Dans une analyse rigoureuse et structurée, l’expert en santé publique Edoh-SEMEGNON met en lumière les fondements juridiques et éthiques de la responsabilité médicale, tout en appelant à une réforme profonde du système sanitaire.

L’auteur rappelle d’entrée que toute pratique professionnelle comporte des risques, et que le domaine médical n’y échappe pas. Les fautes commises dans l’exercice des soins soulèvent ainsi des enjeux majeurs liés à la compétence des agents, aux moyens disponibles et à la sécurité des patients.

S’appuyant sur le célèbre arrêt Pelletier du 30 juillet 1873, il distingue avec clarté deux types de fautes : la faute de service et la faute personnelle. La première engage la responsabilité de l’administration, notamment en cas de dysfonctionnement du service public de santé. Dans ce cas, la victime est en droit d’obtenir réparation, sans que l’agent ne soit personnellement mis en cause. À l’inverse, la faute personnelle détache l’agent de ses fonctions, engageant directement sa responsabilité individuelle.

L’analyse met également en évidence un mécanisme essentiel : la protection des victimes. L’administration, en tant qu’employeur, doit être mise en cause en priorité afin de garantir l’indemnisation, même en cas d’insolvabilité de l’agent. Elle peut ensuite se retourner contre ce dernier pour récupérer tout ou partie des sommes engagées.

Au-delà de la réparation, Edoh-SEMEGNON insiste sur les différentes formes de responsabilité comme sources de sanction. La responsabilité pénale peut être engagée pour des faits graves tels que l’homicide involontaire ou la délivrance de faux certificats médicaux. La responsabilité disciplinaire, quant à elle, sanctionne les manquements à l’éthique et à la déontologie professionnelle, avec des mesures allant de l’avertissement à la radiation.

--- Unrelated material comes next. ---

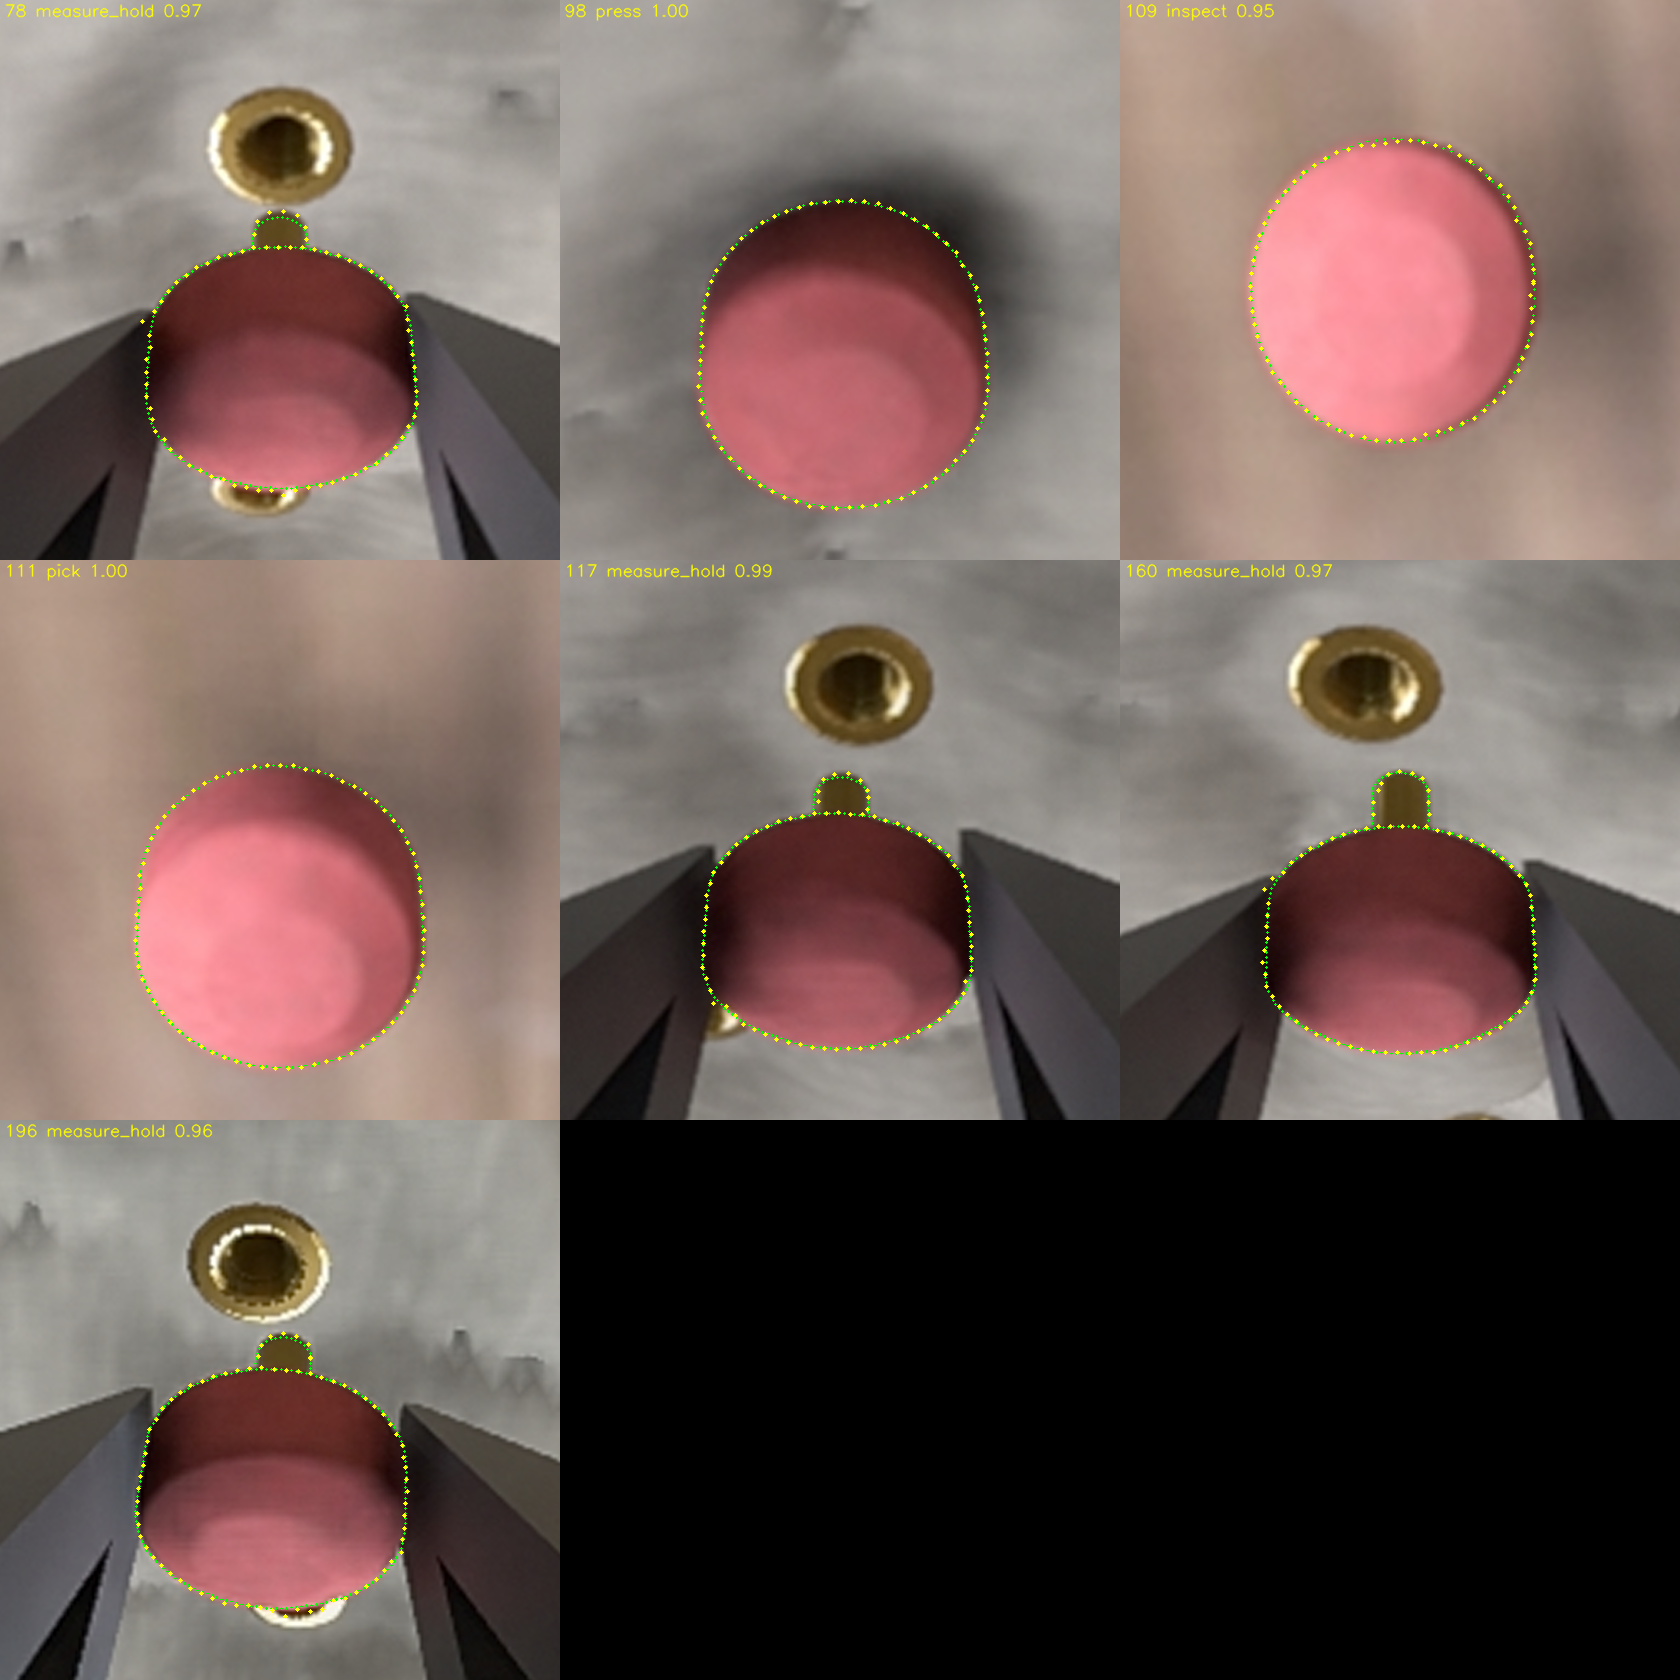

Sur le plan civil, l’auteur rappelle l’existence d’un contrat tacite entre le médecin et son patient, fondement de la responsabilité contractuelle, sauf en cas d’incapacité juridique ou d’objet illicite.

Mais au-delà du constat, l’expert formule des recommandations concrètes et pertinentes. Il appelle l’État à clarifier et vulgariser les textes réglementaires, à intégrer le droit de la santé dans la formation des professionnels et à renforcer les capacités techniques des structures sanitaires. Les établissements de santé sont, eux aussi, invités à promouvoir la formation continue et à améliorer leur gouvernance.

Enfin, les ordres professionnels et les agents eux-mêmes sont interpellés : respect des normes, sensibilisation accrue et retour aux valeurs fondamentales de la médecine, fondées sur l’humanisme et l’éthique.

À travers cette réflexion approfondie, Edoh-SEMEGNON propose une lecture lucide des défaillances du système, tout en traçant les voies d’une médecine plus responsable, plus juste et résolument tournée vers la protection des patients.